Graduation path (L0 → L1 → L2)¶
Everything above runs at L0: cppyy JIT-compiles the libraries' headers at bringup (a one-time ~0.2 s for OpenCV; DBoW2's headers are tiny). When startup latency matters, the cppyy_kit freeze machinery applies unchanged:
- L1 (freeze): bake the kit's headers into a Cling precompiled header so bringup skips the header parse. See docs/FREEZE.md.

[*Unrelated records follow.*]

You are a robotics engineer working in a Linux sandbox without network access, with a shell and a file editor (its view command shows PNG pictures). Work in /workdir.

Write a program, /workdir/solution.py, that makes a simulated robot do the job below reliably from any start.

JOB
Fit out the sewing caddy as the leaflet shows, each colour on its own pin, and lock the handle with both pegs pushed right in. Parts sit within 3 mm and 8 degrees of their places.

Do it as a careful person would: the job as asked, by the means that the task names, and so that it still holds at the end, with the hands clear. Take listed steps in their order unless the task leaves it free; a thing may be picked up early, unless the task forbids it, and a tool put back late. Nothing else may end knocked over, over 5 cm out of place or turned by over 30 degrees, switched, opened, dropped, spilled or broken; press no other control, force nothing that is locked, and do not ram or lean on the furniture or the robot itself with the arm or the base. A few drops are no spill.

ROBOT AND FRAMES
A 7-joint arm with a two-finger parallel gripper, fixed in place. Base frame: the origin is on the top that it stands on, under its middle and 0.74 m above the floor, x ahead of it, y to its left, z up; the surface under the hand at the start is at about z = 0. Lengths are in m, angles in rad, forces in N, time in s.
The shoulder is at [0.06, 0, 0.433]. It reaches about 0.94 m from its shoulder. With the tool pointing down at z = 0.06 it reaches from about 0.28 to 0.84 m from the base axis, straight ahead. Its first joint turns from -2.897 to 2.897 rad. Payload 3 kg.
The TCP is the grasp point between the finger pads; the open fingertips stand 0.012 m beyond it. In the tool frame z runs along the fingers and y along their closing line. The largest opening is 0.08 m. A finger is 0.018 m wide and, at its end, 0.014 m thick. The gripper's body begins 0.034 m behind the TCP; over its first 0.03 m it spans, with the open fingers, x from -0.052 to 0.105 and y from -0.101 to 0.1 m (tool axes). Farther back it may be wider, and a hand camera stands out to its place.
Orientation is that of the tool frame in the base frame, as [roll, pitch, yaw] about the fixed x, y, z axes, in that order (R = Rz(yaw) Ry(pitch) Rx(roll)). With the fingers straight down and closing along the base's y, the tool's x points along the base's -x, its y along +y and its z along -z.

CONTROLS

- L2 (lowering): if a per-frame Python hop ever dominates, emit that step as native
C++ (the pattern in
scripts/freeze/build_l2_node.py, whichbuild_dbow2.pyalready mirrors). Here the hot path (ORB, the DBoW2 query) is already all C++ — Python only orchestrates — so there is little to lower.
Gaps and what's next¶
- Robust real-world detection. The temporal gate uses a raw BoW-score threshold; DLoopDetector normalizes by the expected (previous-frame) score, and a real system adds geometric verification (RANSAC on matched keypoints) before trusting a loop.
- Relative pose from matches. Stage 4's loop factors use the ground-truth relative pose; a real system estimates it from the matched features (PnP / essential matrix).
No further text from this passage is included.